Named Pipes

08 Mar 2015

A couple of weeks ago I heard about named pipes, a very neat feature of unix-like systems. This feature allowed me to speed up my TDD cycle. In general, though, I think named pipes fall into the “good-to-know” category for your developer toolbelt.

First off all, a unix pipeline allows a set of processes to have their I/O chained together. A typical example that you’ve probably seen or used before is:

$ ls -l | grep Documents
drwx------+  3 jassa  staff   102 Feb  6 19:59 Documents

Each pipe (|) connects the output of the left program, to the input of the right program. In this example we pass the output of ls -l (a list of files and directories) to grep Documents (which will return the lines that match our “Documents” search). Pipes have many useful applications, and named pipes are an extension of them.

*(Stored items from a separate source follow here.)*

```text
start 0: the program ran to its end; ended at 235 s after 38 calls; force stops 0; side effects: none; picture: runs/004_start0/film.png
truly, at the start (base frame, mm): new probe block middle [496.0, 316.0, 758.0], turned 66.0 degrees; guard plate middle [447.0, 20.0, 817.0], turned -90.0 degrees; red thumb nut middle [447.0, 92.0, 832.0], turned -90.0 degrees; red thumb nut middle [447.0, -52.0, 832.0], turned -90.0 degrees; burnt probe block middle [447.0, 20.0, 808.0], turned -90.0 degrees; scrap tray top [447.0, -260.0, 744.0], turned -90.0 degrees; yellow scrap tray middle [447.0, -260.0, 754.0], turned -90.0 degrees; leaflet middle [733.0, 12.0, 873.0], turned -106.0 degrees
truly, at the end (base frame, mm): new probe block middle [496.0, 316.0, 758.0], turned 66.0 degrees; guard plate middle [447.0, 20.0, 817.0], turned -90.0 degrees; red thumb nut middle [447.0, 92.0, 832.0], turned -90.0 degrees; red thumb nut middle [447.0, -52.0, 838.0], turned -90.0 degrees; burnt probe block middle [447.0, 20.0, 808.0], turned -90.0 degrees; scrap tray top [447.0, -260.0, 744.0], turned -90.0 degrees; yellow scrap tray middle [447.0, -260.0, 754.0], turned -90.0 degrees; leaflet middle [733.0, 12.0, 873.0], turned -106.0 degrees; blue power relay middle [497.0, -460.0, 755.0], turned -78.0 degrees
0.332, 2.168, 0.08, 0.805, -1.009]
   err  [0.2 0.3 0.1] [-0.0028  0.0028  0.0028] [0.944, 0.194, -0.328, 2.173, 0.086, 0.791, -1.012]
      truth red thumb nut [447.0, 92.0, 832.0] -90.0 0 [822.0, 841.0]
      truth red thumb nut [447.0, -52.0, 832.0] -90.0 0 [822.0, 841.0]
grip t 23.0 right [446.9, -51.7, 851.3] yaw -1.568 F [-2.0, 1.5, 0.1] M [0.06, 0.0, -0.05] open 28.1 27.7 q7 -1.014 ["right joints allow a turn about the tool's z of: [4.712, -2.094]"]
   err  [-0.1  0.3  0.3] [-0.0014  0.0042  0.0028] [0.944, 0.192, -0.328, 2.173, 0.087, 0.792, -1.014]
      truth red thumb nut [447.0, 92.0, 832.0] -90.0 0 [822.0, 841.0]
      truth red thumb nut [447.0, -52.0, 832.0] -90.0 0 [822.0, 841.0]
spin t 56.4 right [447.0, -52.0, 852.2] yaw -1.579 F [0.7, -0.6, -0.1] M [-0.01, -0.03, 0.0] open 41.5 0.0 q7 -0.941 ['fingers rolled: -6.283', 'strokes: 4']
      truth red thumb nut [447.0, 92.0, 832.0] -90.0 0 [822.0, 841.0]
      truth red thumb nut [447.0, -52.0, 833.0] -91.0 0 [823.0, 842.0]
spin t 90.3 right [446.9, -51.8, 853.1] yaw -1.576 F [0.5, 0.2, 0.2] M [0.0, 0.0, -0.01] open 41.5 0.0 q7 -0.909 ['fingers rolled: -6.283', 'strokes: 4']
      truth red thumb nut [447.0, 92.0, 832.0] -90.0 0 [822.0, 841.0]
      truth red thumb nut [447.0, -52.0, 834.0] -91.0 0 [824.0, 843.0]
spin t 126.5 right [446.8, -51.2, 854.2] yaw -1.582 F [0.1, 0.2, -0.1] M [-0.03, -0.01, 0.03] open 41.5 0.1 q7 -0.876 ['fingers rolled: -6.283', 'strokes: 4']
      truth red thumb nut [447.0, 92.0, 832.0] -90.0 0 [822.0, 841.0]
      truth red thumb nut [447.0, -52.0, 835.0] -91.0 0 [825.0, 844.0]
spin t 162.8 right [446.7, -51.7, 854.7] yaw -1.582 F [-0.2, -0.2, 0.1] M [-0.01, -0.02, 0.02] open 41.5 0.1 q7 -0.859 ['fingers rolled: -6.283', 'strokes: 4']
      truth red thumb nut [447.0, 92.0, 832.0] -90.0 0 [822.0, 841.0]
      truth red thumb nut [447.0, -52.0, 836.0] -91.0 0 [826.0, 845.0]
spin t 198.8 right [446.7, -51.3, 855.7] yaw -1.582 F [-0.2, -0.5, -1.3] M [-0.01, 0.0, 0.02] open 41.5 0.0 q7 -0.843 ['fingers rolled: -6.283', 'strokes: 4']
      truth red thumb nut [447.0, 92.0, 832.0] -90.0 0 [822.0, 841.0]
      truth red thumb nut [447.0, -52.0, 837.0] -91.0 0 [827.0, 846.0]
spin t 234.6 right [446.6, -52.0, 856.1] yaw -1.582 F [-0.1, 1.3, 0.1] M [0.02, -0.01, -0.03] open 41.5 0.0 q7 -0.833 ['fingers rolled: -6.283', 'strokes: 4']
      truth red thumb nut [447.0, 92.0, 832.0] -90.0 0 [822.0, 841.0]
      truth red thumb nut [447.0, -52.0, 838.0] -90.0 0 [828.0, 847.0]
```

A traditional pipe lives as long as the processes involved are running. A named pipe, on the other hand, is persistent and sits in your system like any other file. Whatever you write to it, can be read elsewhere. Here’s an example (we need two terminal sessions because reading/writing to a named pipe is I/O blocking).

# Terminal 1
$ mkfifo myNamedPipe # creates a file named “myNamedPipe”
$ echo "Foo" > myNamedPipe # send “Foo” to myNamedPipe
  # ..this process hangs until we read the contents of myNamedPipe elsewhere

# Terminal 2
$ cat myNamedPipe
Foo # returns immediately, and the process in terminal 1 also returns

Reading and writing to named pipes are I/O blocking operations. Both processes depend on each other and will be blocked until you read the contents of your named pipe. Our previous example with an anonymous pipe could become:

# Terminal 1
$ ls -l | grep $(cat myNamedPipe)
  # hangs…

# Terminal 2
$ echo “Documents” > myNamedPipe

# Back in terminal 1 our process returns…
drwx------+  3 jassa  staff   102 Feb  6 19:59 Documents

By now you should start to realize the power of named pipes. I switched to Vim recently (most people I work with use it, so in order to pair effectively I left Emacs for a while), and on top of that I started working on a Java project that uses maven to manage its build. I decided to avoid the typical slow and bloated IDEs, and just try a Vim workflow instead. I value simplicity, not just in my code but also in my tools, and named pipes allowed me to achieve a tight feedback loop without the overhead an IDE and third-party libraries bring into the mix.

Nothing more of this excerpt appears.